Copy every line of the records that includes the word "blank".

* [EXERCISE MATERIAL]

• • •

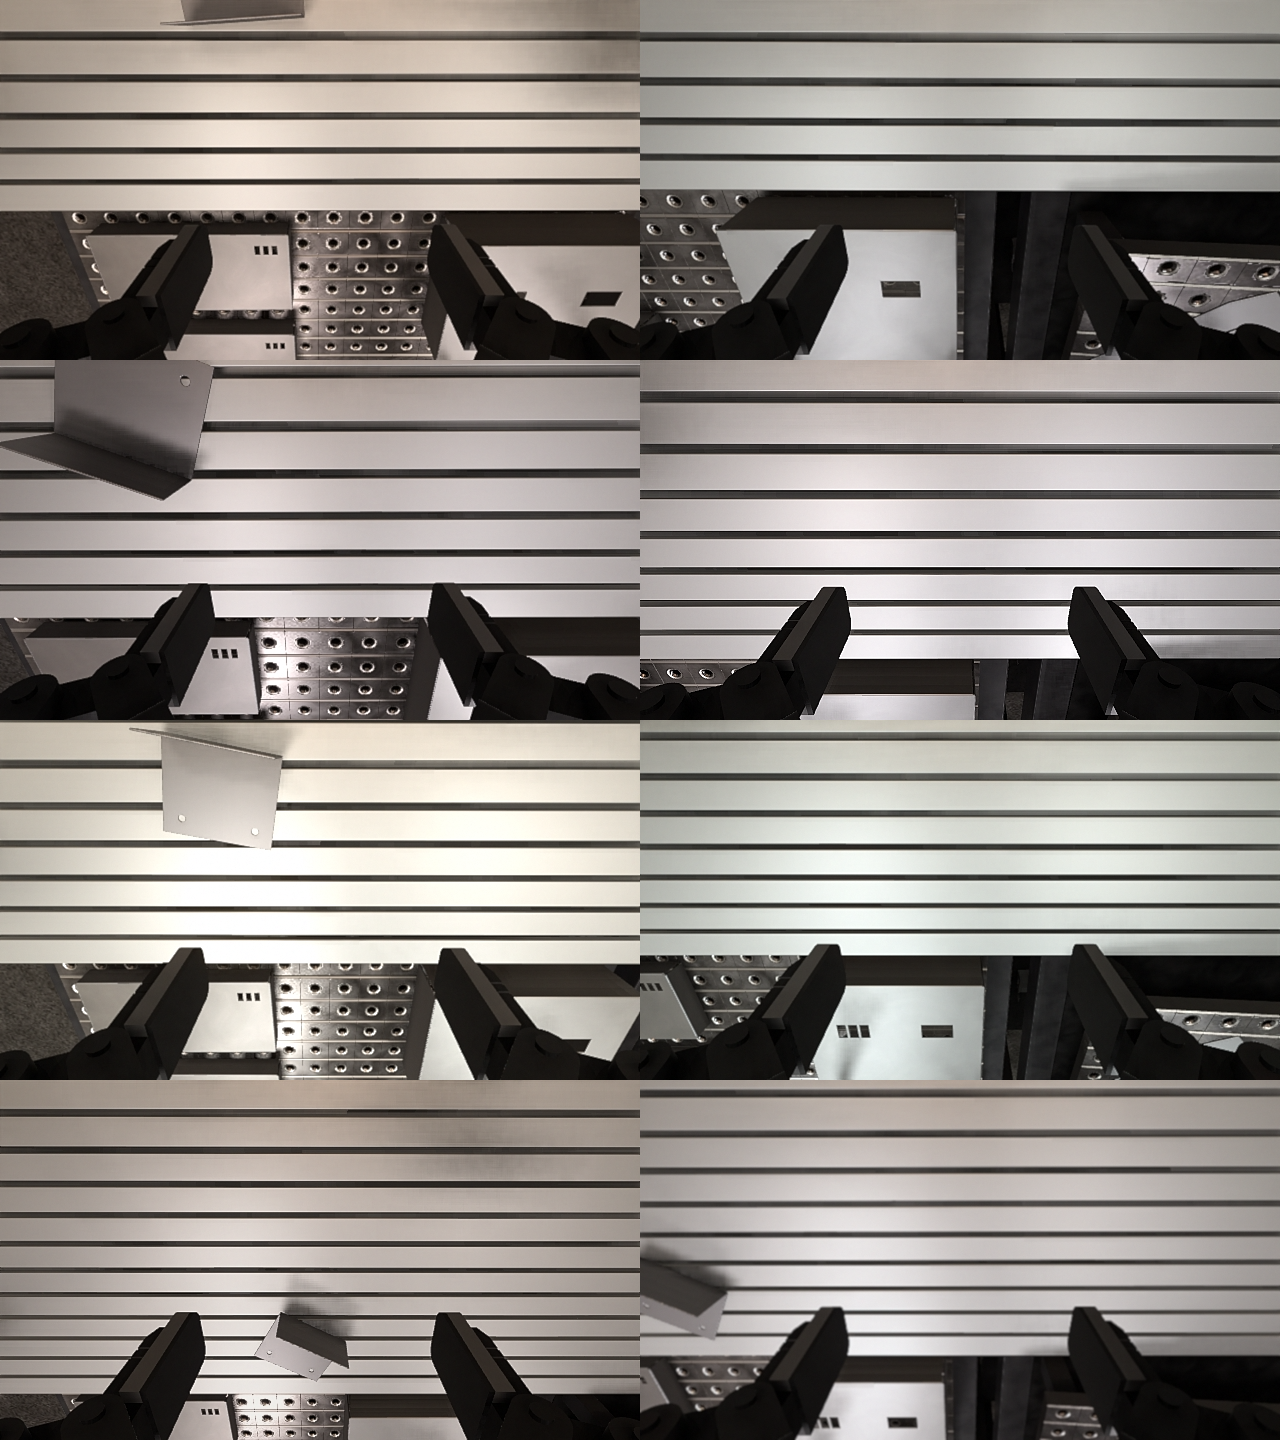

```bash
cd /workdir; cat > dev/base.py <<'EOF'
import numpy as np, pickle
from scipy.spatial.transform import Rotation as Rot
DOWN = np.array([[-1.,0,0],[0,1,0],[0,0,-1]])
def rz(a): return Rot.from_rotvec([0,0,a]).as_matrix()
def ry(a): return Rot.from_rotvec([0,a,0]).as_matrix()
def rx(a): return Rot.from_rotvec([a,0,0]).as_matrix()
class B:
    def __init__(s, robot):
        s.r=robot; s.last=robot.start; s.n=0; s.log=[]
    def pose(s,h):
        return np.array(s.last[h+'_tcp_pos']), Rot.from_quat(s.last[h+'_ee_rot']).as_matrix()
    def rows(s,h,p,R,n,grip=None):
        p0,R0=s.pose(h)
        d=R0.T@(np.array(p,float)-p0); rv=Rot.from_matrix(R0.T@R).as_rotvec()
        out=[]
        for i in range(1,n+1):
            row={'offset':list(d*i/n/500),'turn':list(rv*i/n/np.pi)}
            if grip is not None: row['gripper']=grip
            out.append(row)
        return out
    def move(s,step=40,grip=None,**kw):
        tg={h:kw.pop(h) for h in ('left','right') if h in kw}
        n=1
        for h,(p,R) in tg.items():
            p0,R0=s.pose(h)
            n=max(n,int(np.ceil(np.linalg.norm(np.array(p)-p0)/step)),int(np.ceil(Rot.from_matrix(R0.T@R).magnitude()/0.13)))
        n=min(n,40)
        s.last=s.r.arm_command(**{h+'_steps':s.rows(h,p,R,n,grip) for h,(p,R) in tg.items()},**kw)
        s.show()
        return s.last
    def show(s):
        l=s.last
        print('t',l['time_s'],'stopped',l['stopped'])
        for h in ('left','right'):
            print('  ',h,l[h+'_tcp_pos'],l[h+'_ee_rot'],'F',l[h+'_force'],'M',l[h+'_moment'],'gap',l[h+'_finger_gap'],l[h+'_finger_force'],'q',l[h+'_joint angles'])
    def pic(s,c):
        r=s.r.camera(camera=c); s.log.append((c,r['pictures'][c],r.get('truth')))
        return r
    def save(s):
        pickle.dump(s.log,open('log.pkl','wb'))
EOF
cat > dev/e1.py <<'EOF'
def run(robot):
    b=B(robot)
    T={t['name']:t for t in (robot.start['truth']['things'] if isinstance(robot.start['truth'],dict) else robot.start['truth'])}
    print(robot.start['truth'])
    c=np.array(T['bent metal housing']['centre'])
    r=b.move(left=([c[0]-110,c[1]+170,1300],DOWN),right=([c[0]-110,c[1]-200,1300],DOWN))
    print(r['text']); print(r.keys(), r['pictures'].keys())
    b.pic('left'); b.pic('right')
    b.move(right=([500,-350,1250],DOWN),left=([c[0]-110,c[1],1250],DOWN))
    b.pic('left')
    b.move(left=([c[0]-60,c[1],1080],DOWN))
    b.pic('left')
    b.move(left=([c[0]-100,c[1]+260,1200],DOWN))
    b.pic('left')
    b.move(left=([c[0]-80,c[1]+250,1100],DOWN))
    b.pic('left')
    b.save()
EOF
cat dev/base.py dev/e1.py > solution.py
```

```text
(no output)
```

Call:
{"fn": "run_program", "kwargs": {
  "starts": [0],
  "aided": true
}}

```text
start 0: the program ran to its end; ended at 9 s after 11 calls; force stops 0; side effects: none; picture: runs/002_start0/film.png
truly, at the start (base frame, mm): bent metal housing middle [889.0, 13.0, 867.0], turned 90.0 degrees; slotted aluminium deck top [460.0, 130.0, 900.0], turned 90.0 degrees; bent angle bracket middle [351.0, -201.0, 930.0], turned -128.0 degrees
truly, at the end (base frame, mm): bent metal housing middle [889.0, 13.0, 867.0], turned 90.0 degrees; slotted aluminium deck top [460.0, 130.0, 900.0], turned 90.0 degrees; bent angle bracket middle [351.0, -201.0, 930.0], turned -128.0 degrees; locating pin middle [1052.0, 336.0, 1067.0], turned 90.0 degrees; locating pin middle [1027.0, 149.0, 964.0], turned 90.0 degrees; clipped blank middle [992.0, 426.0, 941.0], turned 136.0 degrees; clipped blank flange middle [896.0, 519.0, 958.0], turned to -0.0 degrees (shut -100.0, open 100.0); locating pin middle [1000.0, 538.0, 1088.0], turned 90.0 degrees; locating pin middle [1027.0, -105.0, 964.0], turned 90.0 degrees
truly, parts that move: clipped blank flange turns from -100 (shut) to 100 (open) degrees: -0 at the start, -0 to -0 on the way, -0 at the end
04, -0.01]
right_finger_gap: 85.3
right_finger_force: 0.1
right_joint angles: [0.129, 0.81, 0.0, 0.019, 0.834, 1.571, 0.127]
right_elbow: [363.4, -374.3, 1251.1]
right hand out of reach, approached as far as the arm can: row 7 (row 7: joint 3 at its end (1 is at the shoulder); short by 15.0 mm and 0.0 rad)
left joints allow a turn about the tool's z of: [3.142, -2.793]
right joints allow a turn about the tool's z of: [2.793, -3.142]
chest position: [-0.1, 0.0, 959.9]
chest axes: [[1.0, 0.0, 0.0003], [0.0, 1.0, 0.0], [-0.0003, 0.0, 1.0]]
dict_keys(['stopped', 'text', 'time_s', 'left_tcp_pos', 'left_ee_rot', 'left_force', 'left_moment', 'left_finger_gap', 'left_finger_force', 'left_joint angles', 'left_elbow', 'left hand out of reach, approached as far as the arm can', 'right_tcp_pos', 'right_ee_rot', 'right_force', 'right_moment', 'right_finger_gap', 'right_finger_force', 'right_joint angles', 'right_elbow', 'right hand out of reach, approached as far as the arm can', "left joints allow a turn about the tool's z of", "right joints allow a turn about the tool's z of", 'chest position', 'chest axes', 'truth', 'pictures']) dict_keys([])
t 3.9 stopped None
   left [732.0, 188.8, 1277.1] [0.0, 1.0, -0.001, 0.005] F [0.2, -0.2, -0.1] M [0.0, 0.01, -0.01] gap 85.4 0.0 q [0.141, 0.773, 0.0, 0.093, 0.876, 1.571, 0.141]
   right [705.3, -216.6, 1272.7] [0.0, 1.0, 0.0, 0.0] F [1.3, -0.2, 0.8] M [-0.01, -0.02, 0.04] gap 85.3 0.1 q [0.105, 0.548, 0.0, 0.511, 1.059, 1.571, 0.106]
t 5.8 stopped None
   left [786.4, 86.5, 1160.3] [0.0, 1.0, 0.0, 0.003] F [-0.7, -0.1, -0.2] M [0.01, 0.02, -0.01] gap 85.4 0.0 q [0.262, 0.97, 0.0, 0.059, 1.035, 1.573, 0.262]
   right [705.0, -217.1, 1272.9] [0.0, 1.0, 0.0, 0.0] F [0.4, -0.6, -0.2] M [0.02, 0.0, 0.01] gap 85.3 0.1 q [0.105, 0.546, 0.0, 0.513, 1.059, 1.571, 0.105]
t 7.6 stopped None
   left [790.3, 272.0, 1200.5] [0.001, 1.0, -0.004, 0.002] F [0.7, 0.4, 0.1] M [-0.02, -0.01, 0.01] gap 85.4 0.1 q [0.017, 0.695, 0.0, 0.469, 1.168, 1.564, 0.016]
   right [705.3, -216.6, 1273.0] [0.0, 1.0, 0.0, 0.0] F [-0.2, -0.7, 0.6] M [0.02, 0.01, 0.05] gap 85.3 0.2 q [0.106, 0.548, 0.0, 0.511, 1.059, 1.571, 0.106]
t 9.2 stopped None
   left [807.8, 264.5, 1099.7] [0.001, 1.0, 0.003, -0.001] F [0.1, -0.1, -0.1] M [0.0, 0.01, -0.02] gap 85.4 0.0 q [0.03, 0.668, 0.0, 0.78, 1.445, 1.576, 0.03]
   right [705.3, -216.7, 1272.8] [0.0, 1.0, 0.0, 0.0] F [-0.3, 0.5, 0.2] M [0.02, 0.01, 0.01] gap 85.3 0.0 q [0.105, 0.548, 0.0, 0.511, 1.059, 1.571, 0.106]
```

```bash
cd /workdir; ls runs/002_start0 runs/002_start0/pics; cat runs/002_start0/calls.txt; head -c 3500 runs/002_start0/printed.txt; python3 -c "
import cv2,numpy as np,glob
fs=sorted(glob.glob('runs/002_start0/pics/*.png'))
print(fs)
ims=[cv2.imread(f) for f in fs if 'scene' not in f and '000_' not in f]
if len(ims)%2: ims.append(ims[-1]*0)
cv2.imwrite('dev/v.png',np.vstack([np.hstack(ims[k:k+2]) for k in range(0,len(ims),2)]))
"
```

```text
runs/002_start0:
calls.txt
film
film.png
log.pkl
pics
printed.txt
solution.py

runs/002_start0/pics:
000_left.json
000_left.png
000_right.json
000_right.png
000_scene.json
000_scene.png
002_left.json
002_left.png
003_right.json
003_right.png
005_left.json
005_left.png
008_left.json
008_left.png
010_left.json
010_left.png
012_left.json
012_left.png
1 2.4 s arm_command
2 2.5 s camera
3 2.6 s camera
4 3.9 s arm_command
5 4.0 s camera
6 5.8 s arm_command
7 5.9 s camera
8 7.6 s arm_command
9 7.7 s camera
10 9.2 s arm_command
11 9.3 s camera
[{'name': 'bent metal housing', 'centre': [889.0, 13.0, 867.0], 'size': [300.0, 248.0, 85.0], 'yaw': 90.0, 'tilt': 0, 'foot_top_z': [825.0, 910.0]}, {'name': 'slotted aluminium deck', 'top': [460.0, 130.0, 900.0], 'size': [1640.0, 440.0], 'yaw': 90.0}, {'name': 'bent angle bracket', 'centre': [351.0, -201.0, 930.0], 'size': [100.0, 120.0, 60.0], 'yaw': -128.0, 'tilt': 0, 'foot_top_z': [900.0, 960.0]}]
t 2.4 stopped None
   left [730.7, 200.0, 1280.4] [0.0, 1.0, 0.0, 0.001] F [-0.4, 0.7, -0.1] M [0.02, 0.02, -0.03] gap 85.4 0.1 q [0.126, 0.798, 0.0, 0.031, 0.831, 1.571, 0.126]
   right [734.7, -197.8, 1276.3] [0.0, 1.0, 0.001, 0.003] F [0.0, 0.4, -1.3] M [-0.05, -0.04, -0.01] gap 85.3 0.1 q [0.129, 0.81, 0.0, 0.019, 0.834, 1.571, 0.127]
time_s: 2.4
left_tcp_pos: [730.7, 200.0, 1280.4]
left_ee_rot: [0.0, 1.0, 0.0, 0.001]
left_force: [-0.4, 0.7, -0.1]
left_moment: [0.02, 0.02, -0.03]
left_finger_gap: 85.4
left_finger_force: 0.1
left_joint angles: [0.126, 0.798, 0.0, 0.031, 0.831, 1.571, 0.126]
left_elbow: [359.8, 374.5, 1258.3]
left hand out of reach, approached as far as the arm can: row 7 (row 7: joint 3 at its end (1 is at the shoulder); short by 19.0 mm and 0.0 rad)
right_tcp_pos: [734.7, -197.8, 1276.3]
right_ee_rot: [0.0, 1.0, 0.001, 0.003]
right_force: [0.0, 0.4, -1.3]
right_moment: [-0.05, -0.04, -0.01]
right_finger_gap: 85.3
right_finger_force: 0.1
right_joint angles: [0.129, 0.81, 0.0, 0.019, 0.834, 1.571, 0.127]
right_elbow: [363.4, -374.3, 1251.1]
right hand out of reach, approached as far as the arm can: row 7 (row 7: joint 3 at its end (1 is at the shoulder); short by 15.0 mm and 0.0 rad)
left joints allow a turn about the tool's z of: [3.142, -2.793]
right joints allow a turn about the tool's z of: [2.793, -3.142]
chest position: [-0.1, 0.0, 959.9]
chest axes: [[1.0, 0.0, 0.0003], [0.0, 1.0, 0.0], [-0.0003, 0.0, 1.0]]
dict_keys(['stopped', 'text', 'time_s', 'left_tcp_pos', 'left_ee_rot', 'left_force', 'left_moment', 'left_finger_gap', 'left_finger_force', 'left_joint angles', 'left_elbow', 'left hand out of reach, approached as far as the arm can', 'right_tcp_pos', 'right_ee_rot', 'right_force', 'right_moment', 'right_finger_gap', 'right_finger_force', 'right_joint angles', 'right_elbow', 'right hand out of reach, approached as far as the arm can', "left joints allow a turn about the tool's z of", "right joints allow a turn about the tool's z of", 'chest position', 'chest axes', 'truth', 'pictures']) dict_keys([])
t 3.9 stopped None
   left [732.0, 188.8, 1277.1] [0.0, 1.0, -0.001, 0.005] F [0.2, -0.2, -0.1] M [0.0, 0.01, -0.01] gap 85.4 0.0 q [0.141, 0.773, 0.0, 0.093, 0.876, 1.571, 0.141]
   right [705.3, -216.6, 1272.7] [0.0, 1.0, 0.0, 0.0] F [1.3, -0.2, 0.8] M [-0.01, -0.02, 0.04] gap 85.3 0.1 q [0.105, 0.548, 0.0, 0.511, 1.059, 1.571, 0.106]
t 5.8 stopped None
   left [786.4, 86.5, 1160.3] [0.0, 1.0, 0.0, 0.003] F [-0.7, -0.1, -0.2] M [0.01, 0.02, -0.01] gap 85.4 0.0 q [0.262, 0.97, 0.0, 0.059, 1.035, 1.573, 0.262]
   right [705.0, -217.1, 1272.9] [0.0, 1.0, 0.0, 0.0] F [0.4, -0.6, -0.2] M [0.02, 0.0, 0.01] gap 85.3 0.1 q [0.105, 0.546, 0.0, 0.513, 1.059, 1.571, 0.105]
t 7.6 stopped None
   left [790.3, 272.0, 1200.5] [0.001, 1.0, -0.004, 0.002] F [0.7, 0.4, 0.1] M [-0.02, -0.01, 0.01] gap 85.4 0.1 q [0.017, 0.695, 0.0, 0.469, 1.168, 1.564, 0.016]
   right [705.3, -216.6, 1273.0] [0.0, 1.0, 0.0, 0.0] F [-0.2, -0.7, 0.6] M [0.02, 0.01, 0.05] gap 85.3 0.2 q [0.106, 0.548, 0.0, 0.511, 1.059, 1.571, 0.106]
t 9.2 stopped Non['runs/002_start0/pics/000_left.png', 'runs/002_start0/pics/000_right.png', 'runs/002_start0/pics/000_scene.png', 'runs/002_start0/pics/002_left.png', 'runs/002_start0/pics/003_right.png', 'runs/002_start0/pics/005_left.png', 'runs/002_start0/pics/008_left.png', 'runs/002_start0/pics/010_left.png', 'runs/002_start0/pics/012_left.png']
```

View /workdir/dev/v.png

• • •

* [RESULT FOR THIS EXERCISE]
truly, at the end (base frame, mm): bent metal housing middle [889.0, 13.0, 867.0], turned 90.0 degrees; slotted aluminium deck top [460.0, 130.0, 900.0], turned 90.0 degrees; bent angle bracket middle [351.0, -201.0, 930.0], turned -128.0 degrees; locating pin middle [1052.0, 336.0, 1067.0], turned 90.0 degrees; locating pin middle [1027.0, 149.0, 964.0], turned 90.0 degrees; clipped blank middle [992.0, 426.0, 941.0], turned 136.0 degrees; clipped blank flange middle [896.0, 519.0, 958.0], turned to -0.0 degrees (shut -100.0, open 100.0); locating pin middle [1000.0, 538.0, 1088.0], turned 90.0 degrees; locating pin middle [1027.0, -105.0, 964.0], turned 90.0 degrees
truly, parts that move: clipped blank flange turns from -100 (shut) to 100 (open) degrees: -0 at the start, -0 to -0 on the way, -0 at the end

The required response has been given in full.